Kingpins Textile Show
Kingpins, as you may know, is a denim-focussed international textile tradeshow for fabric mills and buyers. Dozens of fabric mills, fiber producers, and wash houses gather to buy and sell all the nearly everything needed to make jeans, jackets, shirting, and much more at an industrial scale. And I do mean industrial, this is where brands of all sizes do their shopping, from artisanal producers like Mats Andersson of Indigofera all the way up to the buyers making jeans for Old Navy and Target.
This show is almost exclusively industry-only, as the vast majority of what’s on view are fabric swatches and mockups of finished goods. That said, this is where you’ll spot old favorites like North Carolina’s Cone Mills, Japan Blue’s Collect Mills, as well as exhibits from washing facilities like Tonello, a trend section curated by our very own Amy Leverton, they even had a vintage exhibition from the people behind The Vintage Showroom in London.
G-Star Headquarters
The gorilla in the Amsterdam denim and fashion scene is G-Star. Since the late 1980s, their inventive product has found its way onto legs all over the world. Coming from North America, it’s difficult to understand the scale of their reach, at least it was until I visited their sprawling headquarters on the outskirts of Amsterdam.
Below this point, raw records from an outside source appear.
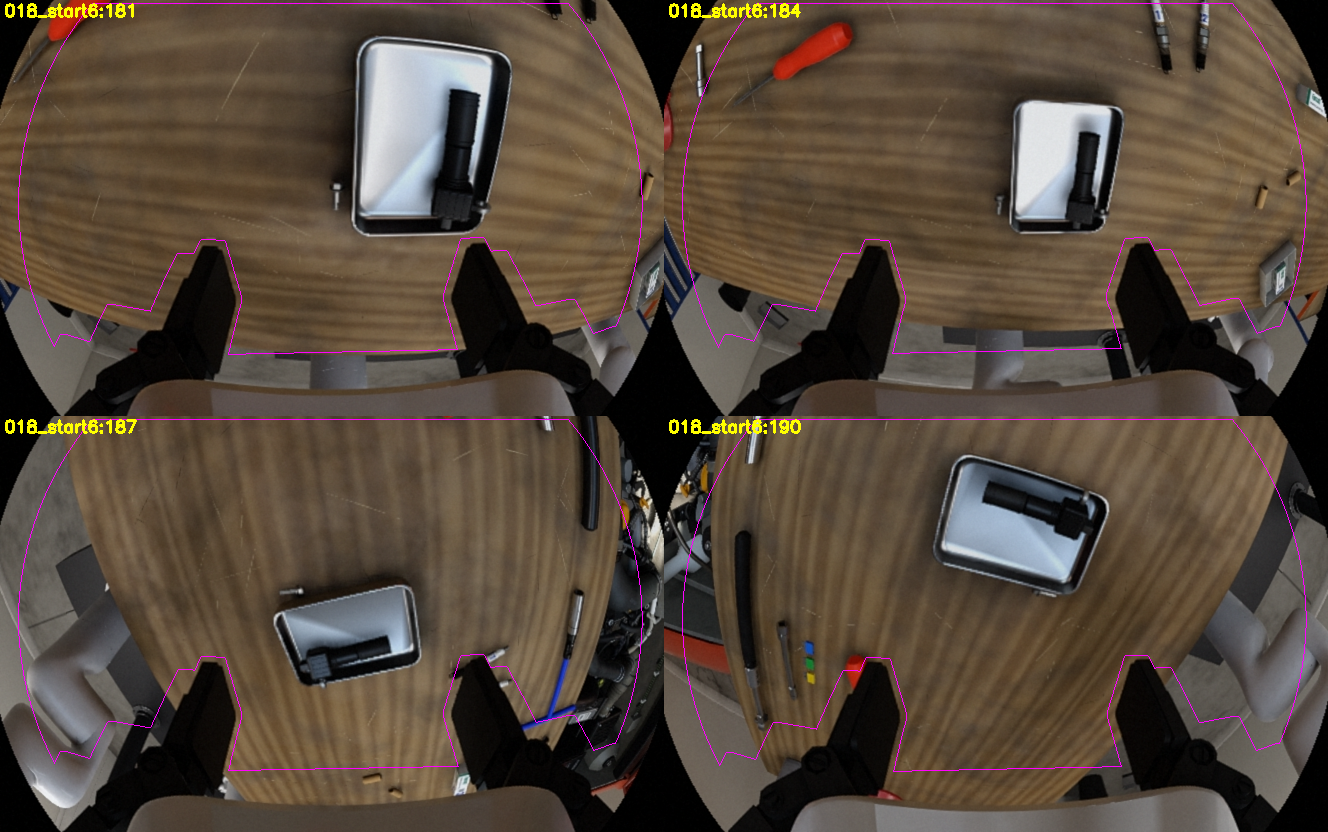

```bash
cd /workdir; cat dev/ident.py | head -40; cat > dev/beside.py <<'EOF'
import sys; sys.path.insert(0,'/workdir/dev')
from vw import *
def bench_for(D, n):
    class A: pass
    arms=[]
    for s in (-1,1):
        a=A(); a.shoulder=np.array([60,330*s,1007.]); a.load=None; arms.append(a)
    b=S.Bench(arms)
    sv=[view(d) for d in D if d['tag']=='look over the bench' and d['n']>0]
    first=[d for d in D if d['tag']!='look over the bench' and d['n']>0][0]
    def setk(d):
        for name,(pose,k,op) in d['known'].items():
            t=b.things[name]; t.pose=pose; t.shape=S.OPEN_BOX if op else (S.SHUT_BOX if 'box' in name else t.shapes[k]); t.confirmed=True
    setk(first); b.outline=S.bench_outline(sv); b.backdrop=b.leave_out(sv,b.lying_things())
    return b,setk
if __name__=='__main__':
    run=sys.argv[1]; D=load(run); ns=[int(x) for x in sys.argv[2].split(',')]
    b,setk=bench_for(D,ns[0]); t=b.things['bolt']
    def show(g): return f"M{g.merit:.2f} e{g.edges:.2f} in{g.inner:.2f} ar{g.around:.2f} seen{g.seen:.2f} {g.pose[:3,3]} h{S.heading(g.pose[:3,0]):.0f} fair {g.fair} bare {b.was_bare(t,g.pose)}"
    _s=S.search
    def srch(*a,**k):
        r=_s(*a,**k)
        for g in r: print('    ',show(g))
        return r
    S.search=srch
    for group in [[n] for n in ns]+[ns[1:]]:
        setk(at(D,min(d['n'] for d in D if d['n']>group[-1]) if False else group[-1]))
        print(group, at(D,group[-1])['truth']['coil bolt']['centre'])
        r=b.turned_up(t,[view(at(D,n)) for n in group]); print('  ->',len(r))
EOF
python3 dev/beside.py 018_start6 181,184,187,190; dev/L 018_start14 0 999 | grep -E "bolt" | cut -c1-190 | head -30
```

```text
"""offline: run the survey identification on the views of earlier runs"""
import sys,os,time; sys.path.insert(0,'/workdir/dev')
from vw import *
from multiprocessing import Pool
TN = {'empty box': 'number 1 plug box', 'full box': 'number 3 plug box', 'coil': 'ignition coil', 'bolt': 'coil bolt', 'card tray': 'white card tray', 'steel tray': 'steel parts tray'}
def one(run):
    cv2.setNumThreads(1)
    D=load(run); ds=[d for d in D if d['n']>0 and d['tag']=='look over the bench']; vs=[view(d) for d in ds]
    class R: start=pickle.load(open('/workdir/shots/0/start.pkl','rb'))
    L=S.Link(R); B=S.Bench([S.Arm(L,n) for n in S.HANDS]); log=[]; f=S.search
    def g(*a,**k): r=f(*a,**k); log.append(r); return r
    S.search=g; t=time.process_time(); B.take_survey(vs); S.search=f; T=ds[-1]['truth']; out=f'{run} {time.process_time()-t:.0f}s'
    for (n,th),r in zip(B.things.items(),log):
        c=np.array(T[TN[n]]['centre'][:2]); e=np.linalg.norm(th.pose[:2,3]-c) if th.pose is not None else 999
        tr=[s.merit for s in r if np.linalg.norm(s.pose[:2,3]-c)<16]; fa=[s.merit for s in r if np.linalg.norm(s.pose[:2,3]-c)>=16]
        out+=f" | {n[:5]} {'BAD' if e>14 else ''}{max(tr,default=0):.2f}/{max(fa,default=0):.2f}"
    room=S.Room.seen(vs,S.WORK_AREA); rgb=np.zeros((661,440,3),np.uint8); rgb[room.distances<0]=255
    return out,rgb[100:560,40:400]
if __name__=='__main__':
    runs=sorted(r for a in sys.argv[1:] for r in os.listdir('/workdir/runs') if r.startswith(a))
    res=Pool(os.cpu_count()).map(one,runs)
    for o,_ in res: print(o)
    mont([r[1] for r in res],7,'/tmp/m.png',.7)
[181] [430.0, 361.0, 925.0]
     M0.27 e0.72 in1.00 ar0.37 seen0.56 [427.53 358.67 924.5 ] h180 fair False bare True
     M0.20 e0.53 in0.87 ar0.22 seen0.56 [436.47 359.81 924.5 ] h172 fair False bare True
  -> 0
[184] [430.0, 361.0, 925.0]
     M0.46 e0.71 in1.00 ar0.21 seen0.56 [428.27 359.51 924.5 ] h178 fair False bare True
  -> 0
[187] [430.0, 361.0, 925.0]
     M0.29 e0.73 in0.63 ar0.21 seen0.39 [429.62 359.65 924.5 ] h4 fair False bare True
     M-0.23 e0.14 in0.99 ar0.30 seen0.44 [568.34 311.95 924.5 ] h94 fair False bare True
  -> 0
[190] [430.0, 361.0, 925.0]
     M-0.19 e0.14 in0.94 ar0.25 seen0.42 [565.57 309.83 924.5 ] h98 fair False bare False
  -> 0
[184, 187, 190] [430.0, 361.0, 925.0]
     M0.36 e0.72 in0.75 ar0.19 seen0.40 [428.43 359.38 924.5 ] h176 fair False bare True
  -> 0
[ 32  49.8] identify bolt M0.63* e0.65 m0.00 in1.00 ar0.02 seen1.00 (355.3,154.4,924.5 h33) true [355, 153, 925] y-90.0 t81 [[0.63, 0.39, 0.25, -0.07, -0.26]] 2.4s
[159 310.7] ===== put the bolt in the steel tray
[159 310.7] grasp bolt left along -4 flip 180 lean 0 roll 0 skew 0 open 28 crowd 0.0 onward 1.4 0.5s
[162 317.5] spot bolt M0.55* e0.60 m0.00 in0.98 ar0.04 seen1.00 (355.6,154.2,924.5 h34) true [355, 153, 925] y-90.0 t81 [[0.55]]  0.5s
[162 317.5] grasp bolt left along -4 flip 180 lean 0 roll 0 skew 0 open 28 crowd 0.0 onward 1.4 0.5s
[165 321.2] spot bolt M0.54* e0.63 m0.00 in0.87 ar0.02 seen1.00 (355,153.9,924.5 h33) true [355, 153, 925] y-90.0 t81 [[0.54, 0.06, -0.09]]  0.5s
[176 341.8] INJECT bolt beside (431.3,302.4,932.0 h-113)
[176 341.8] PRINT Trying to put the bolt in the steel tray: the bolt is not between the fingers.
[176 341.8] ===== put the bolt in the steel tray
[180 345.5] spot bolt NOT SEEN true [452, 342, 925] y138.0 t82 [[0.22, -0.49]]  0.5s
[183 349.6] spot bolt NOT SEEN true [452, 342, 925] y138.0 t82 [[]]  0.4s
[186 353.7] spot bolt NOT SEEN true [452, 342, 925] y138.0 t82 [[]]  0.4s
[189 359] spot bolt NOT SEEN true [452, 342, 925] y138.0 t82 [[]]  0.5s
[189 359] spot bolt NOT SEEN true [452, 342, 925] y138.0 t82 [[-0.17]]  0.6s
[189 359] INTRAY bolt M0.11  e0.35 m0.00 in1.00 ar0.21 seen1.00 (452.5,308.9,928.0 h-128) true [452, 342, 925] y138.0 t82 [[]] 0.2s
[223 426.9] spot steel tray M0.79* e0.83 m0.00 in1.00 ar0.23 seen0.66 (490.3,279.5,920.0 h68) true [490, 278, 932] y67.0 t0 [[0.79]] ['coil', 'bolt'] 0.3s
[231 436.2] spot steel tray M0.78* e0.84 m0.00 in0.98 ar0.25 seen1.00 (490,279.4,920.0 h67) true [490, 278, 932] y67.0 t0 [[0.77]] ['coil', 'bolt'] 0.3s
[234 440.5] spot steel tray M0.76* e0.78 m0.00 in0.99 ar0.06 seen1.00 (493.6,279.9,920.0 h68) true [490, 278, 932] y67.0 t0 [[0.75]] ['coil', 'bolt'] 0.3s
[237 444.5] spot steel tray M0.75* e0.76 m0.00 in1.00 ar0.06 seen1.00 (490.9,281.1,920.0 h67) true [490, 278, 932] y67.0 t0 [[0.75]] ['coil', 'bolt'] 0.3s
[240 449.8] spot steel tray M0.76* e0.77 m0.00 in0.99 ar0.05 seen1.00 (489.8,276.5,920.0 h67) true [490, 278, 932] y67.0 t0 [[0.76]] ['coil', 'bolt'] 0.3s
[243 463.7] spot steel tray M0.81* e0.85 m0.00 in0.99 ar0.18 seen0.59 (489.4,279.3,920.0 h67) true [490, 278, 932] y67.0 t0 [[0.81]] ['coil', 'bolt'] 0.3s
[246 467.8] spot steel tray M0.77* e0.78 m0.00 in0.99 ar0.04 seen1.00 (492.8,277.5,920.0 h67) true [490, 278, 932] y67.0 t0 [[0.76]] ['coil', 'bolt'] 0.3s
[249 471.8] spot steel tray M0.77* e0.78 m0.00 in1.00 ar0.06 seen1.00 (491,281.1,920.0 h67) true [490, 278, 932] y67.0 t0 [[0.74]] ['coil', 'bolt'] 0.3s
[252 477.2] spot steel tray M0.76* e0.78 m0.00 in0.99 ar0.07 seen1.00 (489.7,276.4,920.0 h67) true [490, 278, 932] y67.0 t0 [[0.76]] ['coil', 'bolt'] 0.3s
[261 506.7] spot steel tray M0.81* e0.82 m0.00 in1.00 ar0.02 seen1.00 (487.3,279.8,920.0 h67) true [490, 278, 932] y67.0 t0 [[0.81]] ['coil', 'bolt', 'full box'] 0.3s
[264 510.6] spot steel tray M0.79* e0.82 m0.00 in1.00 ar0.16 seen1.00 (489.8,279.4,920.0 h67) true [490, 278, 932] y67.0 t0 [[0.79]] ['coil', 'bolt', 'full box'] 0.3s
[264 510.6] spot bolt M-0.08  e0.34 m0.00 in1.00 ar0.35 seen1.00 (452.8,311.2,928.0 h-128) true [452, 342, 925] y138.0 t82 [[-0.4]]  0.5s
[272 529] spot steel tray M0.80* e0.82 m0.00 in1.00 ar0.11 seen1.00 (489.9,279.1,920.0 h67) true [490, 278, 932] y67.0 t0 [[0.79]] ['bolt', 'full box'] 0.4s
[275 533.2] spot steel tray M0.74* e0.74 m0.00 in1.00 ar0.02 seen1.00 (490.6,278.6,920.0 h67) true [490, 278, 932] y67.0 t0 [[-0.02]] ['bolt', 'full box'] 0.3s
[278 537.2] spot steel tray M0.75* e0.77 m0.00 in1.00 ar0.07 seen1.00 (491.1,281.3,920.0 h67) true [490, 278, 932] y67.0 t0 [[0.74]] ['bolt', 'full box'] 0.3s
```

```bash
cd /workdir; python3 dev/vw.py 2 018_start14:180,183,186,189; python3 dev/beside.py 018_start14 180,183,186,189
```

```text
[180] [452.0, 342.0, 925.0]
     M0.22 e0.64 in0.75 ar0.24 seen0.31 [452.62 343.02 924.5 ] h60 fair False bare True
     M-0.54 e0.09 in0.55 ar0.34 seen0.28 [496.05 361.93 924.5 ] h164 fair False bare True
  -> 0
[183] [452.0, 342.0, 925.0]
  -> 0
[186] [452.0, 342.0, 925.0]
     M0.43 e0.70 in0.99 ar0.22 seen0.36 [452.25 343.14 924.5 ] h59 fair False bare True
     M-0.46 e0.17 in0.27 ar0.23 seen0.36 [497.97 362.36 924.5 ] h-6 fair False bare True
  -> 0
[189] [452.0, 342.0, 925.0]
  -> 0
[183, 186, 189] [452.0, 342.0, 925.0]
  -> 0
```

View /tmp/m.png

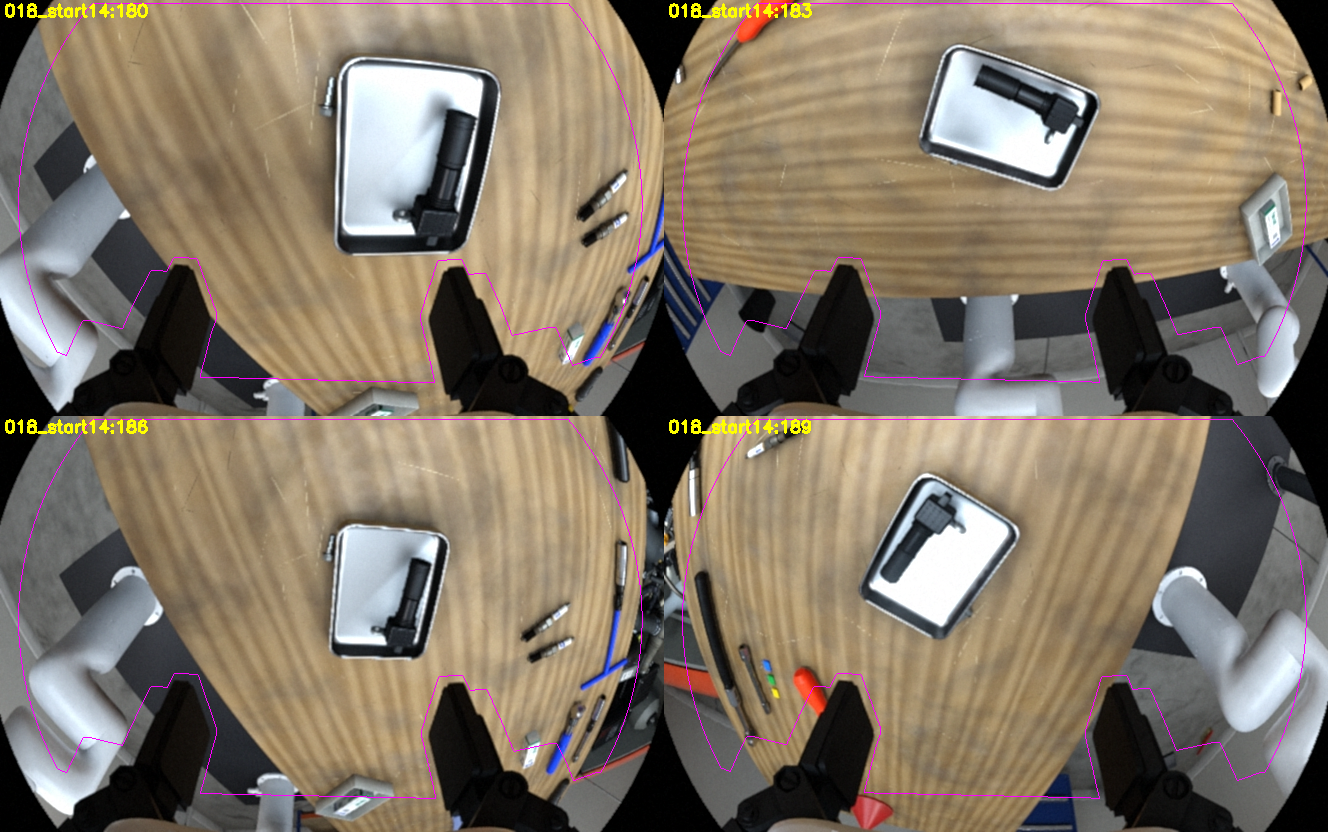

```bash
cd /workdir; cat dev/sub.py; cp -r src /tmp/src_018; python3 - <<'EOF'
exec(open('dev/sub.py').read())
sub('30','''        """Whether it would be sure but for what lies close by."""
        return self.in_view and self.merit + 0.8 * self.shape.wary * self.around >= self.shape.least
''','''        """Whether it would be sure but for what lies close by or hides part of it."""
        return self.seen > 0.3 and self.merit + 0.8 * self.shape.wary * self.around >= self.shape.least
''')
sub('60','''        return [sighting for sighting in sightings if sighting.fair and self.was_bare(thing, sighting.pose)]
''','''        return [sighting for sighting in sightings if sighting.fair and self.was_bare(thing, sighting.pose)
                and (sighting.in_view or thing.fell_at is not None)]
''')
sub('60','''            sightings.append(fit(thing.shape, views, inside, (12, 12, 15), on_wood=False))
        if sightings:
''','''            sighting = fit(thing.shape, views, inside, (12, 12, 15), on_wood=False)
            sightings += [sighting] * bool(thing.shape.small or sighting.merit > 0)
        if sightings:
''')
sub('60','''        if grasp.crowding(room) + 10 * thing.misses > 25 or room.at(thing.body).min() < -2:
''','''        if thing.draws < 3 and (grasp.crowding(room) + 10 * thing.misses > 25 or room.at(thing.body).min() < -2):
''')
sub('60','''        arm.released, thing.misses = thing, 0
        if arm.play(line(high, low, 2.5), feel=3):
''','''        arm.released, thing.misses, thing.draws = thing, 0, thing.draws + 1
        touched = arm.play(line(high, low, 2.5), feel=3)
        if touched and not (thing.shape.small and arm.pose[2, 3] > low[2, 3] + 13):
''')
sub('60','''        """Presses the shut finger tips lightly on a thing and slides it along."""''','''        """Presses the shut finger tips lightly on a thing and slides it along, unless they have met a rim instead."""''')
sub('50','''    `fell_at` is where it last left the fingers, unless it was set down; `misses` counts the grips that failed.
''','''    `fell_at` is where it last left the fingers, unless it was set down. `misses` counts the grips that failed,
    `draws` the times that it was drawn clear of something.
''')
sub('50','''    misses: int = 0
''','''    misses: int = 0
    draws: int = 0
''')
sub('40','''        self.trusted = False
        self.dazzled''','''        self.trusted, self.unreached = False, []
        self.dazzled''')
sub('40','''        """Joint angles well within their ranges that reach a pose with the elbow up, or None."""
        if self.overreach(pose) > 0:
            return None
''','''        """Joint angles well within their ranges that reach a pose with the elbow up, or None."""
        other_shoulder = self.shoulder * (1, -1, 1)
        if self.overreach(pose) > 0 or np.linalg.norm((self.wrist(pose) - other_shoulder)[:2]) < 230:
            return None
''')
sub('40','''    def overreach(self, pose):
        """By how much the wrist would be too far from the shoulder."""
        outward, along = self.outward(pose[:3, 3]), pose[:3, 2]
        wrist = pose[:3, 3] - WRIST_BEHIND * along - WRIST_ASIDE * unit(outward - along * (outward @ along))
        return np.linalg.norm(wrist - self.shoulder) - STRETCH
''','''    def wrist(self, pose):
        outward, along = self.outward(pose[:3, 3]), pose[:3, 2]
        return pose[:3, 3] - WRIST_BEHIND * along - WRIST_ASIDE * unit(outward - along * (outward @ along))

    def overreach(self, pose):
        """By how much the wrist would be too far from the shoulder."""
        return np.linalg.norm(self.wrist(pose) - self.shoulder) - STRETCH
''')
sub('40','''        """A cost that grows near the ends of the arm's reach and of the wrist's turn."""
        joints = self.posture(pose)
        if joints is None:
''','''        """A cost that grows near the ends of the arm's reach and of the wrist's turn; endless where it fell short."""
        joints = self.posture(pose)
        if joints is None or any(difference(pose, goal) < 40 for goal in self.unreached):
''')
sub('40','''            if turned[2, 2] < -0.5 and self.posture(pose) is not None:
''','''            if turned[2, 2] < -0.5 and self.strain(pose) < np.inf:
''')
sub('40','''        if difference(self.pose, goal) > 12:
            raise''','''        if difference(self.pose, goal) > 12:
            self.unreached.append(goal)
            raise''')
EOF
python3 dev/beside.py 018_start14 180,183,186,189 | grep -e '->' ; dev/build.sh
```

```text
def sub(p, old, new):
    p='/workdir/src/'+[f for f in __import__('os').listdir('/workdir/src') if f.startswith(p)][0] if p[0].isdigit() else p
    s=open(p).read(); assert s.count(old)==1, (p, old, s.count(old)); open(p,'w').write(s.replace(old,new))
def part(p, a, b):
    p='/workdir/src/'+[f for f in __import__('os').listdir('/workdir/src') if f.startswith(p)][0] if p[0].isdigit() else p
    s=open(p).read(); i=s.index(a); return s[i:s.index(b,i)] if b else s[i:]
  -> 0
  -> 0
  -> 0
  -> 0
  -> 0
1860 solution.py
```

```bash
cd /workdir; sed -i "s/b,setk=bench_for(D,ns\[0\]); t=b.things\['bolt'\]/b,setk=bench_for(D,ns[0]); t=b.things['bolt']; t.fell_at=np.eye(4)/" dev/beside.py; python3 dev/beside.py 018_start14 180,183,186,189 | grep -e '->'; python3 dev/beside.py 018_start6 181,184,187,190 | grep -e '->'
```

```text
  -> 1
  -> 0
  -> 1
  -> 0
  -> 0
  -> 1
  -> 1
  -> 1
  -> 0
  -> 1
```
Part airplane hanger, part apocalyptic bunker, the office is an incredibly impressive representation of the brand. The jewel of the place though is their vintage clothing archive, which is, bar none, the most well catalogued and thorough collection I have ever seen. Unlike brand specific archives, this one is purely for reference for their designers and they literally have it all–from every flight jacket produced by the US Air Force to every model produced by Samurai Jeans–in an environmentally sealed vault in the basement of the building.
Denham the Jeanmaker
When Jason Denham was 17, he bluffed his way into British designer Paul Smith’s office in London. Smith was apparently gracious enough to take the meeting and offer the young designer some advice, so Denham has spent the better part of his life trying to emulate the big man however he can.
Paul Smith has about a half dozen shops on a single street in Mayfair, Denham is catching up though with four on the same block in Amsterdam. There’s women’s, men’s, a repair studio, and a footwear outpost with a coffee bar. The concept seems a little ridiculous at first, but after seeing and smelling (each shop has its own scent) all of the locations, I couldn’t imagine laying it out any differently.
Denim City
If Amsterdam Denim Days were to have a permanent location, it would be Denim City. The expansive hall in the De Hallen neighborhood houses a denim boutique with its own in house line, a full service atelier (complete with industrial laundry) for the Jean School, and a denim archive with dozens of faded and worn pairs.
Denim city attracts denim fans from all around, including the famed Ruedi Karrer, aka Swiss Jeans Freak, who was in town for the festivities and on day 994 of his unwashed Iron Hearts.
Blueprint
The blue carpet of Denim Days rolled out for Blueprint, the part of Denim Days that’s open to the general public. There are multiple aspects of the show: lectures and talks from industry experts, a “denim of the future” exhibition with cutting edge denim findings, a marketplace for smaller brands, and a concept exhibition hall for the bigger ones.
Standouts included a new form of blue dye grown from bacteria, indigo-dyed Chuck Taylor’s with local denim shop Tenue de Nîmes, a variety of boro and embroidery, and a whole lot of faded denim.
New Amsterdam Denim Days
So what’s next for any budding empire but to expand it’s borders? One of the biggest points of excitement for this Denim Days was the signaling for another one, as the festival moves to New York City this fall for a new festival September 30 – October 1. Mark your calendars, American denimheads.